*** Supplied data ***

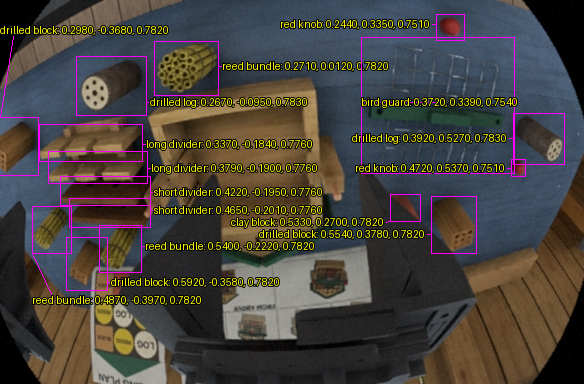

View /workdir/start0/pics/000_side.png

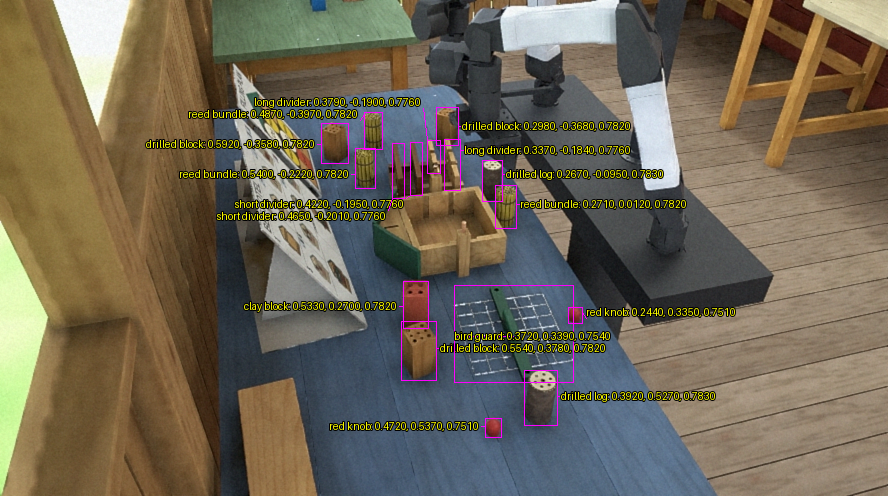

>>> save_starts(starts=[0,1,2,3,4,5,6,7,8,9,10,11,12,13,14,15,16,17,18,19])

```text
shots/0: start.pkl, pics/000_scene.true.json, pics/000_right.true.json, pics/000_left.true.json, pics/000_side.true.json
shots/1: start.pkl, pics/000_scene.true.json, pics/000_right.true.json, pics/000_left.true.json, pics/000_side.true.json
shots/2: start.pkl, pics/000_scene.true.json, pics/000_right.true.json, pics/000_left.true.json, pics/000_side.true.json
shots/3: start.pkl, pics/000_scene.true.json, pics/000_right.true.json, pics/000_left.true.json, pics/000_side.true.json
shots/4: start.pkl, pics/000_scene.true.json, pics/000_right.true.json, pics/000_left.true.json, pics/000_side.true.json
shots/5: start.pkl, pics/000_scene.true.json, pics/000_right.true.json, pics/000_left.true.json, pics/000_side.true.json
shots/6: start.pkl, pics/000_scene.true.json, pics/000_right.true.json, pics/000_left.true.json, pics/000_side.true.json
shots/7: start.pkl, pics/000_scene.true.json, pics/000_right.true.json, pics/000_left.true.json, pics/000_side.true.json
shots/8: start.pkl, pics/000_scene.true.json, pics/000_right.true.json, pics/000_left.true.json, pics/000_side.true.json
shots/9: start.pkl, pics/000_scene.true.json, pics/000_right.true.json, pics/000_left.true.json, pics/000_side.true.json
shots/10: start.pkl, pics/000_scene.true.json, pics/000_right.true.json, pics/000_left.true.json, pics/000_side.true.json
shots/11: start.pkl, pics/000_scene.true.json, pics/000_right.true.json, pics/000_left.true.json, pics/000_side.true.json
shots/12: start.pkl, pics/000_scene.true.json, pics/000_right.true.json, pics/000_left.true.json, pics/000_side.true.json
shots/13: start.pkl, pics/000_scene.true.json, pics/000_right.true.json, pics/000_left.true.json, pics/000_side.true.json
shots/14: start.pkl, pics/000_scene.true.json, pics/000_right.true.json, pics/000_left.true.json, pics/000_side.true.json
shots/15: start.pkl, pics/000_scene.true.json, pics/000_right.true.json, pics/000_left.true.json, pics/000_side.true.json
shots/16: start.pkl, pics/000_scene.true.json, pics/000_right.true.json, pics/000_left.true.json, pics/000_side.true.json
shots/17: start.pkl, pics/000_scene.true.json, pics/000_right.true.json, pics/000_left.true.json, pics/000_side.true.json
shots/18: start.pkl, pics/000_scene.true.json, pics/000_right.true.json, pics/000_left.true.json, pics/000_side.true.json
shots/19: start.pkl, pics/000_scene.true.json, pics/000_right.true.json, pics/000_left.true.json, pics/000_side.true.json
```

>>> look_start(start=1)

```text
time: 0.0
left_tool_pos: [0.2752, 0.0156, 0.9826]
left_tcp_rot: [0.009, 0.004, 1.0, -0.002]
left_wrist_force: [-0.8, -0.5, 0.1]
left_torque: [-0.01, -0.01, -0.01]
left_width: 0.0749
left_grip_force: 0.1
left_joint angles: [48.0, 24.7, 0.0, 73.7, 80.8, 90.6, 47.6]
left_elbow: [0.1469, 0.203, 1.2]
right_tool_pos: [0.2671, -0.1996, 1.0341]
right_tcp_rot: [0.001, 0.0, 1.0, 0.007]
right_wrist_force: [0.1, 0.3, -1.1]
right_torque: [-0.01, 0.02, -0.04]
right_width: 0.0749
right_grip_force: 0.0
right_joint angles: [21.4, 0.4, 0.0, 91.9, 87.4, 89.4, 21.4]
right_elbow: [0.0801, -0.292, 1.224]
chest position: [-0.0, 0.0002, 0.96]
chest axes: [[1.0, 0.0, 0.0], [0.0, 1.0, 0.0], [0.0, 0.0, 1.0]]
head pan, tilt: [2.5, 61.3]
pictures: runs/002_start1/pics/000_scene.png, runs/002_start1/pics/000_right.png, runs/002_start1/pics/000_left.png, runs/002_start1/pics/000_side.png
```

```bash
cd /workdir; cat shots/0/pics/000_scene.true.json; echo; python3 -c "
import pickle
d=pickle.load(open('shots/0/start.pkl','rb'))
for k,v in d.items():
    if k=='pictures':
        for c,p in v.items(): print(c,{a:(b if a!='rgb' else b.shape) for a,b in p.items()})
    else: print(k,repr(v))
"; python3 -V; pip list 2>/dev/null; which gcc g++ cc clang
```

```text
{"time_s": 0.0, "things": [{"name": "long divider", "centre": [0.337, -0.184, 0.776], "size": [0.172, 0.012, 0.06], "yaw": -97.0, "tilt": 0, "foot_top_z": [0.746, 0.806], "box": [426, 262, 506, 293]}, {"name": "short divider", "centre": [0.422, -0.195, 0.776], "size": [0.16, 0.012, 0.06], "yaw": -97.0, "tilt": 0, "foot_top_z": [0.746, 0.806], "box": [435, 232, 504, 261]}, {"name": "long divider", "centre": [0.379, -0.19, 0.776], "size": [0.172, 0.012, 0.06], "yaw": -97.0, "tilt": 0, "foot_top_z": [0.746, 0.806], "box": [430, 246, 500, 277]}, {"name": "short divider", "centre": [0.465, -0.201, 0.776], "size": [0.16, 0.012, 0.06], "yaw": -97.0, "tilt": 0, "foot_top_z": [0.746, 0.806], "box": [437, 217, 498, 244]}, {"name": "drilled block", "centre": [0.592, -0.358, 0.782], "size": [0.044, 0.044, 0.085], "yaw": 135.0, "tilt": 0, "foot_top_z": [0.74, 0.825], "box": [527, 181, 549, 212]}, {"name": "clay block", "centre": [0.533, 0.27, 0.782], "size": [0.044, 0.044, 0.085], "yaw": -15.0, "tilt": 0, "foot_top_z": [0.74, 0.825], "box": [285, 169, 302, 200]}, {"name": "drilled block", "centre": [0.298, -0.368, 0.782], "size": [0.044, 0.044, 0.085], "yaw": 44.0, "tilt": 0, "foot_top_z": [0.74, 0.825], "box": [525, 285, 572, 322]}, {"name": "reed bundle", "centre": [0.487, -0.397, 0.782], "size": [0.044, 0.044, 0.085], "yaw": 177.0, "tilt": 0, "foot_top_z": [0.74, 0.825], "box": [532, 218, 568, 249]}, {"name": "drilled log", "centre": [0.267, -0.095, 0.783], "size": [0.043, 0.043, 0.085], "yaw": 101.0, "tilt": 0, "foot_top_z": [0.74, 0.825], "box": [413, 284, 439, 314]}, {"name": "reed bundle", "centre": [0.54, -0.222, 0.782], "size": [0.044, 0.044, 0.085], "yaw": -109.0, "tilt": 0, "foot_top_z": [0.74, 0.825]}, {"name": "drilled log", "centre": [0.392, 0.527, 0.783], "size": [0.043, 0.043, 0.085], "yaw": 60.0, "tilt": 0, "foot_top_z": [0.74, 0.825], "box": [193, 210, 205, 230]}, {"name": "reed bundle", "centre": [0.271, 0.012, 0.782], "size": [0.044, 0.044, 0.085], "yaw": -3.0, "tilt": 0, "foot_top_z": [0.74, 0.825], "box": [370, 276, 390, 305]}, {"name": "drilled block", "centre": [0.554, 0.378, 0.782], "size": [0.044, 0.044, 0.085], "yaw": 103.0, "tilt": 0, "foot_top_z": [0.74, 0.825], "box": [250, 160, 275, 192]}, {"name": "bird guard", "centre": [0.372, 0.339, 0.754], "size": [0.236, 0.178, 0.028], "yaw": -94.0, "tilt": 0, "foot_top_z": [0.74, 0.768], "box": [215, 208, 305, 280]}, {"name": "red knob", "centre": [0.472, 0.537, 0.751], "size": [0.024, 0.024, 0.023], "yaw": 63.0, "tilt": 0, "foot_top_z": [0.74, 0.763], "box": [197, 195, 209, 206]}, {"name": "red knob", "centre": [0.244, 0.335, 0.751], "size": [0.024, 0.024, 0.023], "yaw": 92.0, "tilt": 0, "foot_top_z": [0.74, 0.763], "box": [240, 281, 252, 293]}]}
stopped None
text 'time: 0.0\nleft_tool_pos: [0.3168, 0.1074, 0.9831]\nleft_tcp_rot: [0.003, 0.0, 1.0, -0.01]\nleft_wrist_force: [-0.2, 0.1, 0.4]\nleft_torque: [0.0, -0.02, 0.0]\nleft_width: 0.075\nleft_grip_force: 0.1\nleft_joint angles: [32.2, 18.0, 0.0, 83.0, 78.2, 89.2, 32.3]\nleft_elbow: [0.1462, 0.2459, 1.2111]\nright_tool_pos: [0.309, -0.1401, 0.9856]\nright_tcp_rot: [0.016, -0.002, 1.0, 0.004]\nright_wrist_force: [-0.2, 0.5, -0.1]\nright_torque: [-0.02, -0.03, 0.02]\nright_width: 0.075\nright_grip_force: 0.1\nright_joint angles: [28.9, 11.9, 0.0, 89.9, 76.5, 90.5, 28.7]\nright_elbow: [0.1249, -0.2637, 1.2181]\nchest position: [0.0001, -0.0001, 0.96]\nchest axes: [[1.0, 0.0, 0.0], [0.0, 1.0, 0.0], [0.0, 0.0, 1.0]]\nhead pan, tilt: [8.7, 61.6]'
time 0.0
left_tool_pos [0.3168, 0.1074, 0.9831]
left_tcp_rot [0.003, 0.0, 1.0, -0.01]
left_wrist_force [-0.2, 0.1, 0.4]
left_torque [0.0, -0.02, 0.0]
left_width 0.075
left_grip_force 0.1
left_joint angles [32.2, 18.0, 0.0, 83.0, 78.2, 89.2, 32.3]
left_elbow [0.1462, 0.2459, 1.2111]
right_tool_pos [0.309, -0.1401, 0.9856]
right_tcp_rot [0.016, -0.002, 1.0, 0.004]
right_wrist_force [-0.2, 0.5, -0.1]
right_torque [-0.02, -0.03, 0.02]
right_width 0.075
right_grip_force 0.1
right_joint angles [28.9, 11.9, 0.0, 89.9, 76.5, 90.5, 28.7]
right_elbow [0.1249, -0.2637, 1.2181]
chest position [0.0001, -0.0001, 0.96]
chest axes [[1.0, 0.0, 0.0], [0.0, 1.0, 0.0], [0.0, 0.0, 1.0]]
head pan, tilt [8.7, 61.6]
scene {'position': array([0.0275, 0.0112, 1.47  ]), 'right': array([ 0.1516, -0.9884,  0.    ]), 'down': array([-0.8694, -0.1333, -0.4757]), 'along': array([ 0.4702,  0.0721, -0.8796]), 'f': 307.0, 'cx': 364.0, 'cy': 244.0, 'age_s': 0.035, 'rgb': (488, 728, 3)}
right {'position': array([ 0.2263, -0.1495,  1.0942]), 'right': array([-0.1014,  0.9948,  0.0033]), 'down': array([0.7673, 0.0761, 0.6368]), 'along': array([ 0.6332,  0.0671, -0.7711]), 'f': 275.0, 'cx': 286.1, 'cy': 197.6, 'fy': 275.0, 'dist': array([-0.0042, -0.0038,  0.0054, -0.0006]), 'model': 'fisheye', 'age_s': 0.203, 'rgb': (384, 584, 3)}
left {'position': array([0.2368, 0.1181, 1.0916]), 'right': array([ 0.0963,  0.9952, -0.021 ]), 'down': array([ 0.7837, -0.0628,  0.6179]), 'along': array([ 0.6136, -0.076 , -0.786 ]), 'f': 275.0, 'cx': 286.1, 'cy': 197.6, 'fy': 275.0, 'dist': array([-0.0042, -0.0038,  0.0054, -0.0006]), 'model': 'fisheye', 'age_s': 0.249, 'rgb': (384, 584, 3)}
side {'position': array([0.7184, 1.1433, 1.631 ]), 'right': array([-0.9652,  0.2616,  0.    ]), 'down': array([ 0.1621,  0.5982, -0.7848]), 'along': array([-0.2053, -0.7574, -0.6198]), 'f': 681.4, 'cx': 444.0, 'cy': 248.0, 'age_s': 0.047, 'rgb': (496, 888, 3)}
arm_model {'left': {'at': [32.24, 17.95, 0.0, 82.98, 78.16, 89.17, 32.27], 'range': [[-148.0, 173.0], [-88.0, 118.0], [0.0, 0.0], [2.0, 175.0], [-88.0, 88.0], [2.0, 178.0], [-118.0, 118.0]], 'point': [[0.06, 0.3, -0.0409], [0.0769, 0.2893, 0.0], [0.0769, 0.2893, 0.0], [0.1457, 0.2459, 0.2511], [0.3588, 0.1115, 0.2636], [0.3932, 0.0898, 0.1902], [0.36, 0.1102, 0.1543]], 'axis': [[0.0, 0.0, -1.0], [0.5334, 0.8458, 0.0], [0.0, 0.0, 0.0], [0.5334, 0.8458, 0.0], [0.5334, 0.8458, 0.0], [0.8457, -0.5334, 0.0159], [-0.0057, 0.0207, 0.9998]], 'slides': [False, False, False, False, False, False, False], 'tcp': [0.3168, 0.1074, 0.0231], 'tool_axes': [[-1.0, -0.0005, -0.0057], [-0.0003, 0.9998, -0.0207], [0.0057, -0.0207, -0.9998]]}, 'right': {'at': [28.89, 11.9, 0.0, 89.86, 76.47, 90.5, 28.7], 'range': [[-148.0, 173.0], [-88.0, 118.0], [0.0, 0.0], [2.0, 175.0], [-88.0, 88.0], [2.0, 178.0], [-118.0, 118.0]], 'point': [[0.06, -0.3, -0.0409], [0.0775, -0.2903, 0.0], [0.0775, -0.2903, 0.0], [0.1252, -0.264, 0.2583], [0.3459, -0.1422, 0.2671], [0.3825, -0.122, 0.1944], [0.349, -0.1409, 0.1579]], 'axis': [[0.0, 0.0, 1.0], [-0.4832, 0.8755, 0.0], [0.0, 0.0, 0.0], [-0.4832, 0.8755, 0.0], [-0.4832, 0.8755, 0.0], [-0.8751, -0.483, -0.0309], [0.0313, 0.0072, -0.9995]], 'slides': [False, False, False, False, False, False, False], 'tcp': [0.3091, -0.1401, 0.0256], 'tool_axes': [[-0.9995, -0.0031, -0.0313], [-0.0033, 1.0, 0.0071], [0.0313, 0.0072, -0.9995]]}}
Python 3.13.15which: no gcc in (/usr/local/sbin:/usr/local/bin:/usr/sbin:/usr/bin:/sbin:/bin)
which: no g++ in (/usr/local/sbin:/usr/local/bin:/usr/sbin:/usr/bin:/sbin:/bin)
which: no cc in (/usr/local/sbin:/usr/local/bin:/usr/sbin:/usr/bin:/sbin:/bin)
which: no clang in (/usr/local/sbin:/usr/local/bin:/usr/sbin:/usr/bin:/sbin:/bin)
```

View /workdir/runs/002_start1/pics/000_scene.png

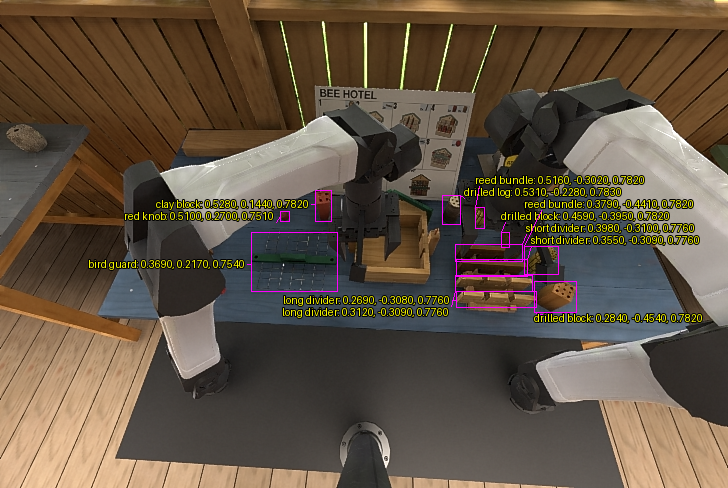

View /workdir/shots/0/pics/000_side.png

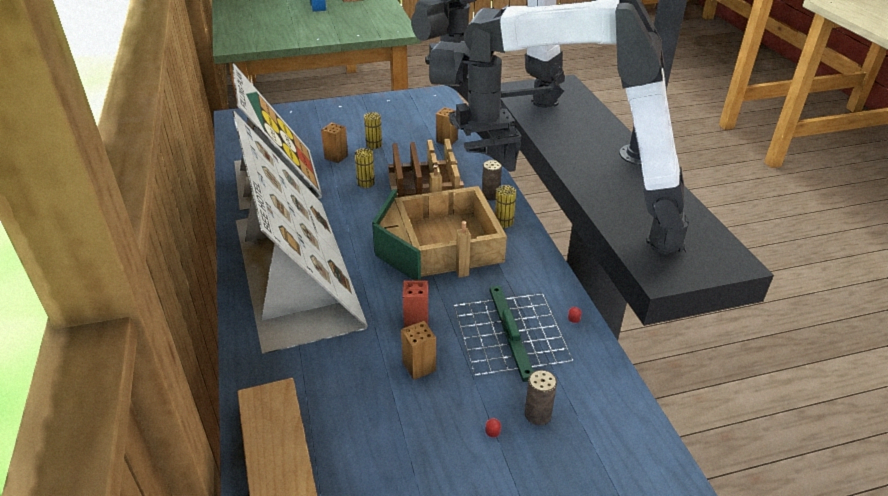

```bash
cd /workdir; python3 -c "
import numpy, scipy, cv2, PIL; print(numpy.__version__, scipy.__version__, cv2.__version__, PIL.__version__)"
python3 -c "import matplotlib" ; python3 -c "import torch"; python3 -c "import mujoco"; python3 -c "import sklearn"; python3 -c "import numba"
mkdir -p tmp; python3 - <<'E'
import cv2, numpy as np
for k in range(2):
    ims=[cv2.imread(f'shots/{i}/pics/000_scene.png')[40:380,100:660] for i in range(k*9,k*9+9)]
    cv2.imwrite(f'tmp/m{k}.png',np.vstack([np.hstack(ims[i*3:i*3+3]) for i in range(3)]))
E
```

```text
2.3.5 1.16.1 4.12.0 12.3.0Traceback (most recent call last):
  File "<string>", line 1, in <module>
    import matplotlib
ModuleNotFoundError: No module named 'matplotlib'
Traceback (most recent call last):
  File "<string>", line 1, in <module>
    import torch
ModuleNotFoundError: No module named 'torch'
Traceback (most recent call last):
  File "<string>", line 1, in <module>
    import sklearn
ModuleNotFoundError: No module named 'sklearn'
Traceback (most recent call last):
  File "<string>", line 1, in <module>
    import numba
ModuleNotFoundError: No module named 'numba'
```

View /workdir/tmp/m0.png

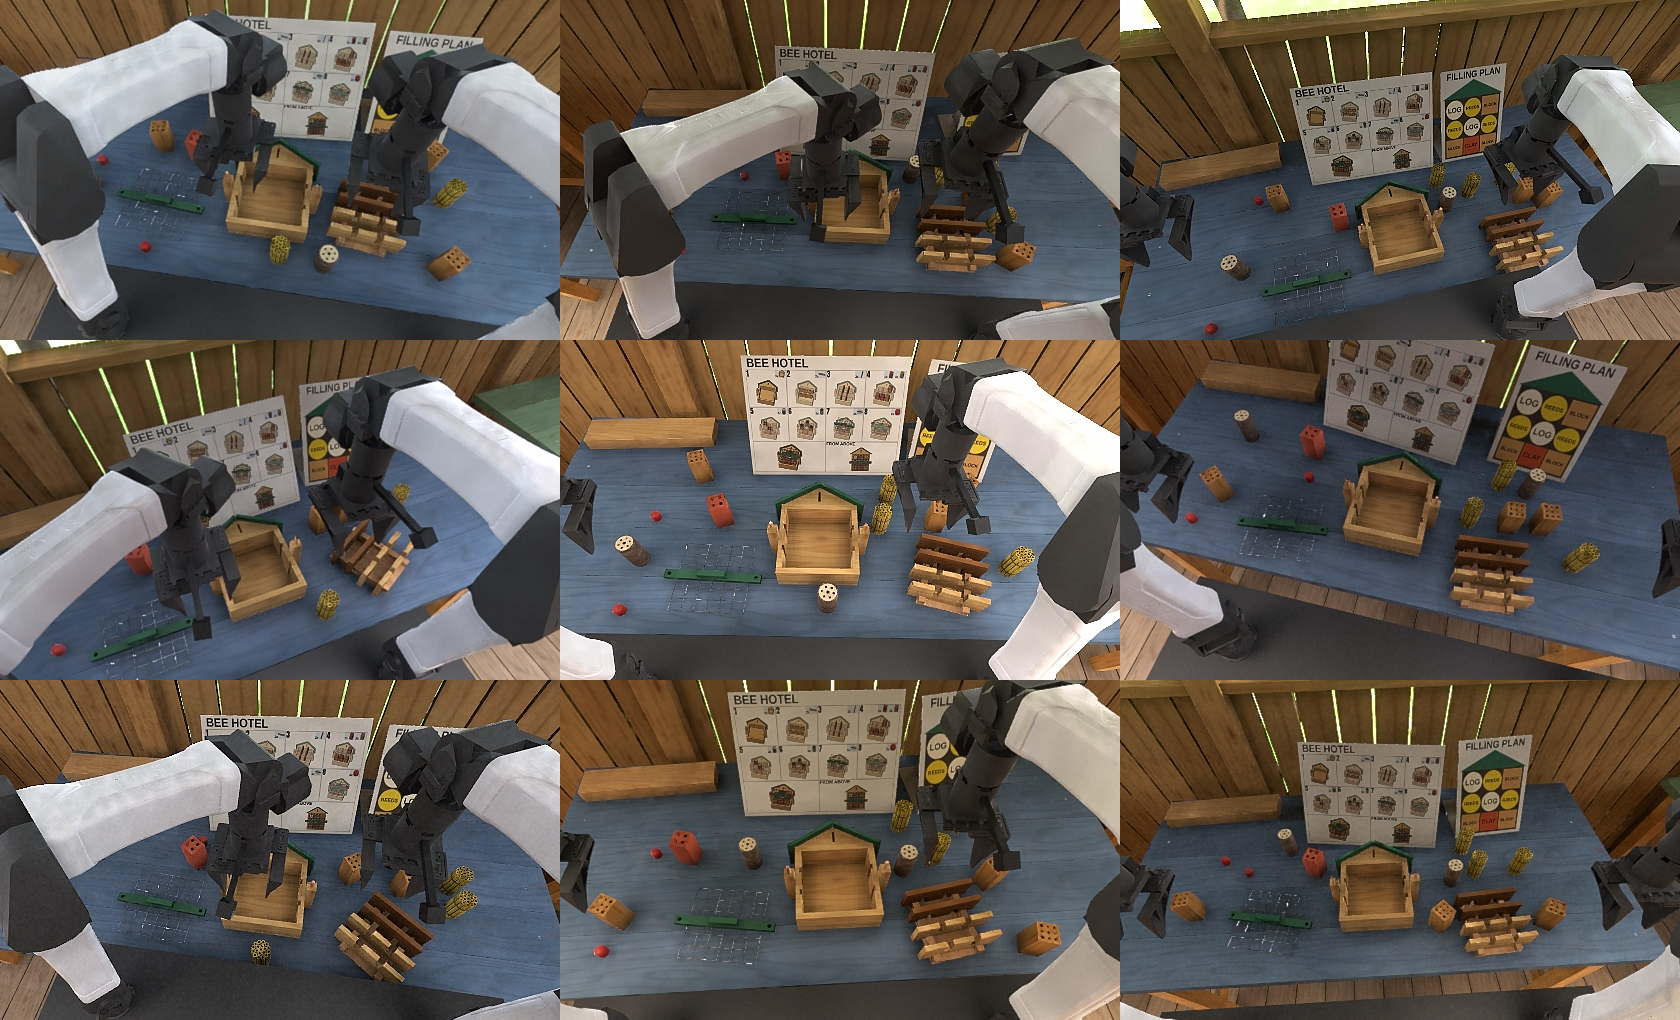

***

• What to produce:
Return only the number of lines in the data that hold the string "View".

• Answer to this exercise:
4